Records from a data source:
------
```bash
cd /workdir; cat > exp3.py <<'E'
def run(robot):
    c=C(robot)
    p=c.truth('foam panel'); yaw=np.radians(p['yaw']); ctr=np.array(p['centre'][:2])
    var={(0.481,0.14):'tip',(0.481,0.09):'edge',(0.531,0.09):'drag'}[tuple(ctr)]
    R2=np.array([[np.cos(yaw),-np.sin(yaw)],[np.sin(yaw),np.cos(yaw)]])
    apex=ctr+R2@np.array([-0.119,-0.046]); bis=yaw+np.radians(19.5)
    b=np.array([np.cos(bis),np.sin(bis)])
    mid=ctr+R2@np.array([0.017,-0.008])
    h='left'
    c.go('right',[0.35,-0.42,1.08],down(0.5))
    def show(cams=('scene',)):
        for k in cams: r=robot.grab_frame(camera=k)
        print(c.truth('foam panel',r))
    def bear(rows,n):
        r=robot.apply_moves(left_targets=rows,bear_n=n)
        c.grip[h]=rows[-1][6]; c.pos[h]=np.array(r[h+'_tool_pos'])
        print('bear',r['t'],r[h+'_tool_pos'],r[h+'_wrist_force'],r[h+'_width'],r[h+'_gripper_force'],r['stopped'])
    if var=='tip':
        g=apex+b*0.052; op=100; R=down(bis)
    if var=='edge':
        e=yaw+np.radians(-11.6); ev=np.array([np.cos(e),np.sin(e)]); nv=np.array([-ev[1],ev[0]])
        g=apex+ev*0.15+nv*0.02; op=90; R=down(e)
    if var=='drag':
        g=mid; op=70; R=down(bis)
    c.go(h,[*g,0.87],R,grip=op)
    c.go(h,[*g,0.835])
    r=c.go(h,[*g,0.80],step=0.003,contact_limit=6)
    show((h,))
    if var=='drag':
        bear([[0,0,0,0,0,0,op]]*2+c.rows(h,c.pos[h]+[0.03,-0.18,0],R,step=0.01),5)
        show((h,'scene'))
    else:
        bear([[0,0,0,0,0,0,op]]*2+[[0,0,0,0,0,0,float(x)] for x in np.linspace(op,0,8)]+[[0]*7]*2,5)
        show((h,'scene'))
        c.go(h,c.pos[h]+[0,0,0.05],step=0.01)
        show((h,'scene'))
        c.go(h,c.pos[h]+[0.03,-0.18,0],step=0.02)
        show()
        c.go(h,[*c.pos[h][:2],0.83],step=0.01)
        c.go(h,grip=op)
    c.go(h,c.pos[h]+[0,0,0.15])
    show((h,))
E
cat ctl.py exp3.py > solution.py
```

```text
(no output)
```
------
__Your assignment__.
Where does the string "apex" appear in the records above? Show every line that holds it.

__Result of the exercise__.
    apex=ctr+R2@np.array([-0.119,-0.046]); bis=yaw+np.radians(19.5)
        g=apex+b*0.052; op=100; R=down(bis)
        g=apex+ev*0.15+nv*0.02; op=90; R=down(e)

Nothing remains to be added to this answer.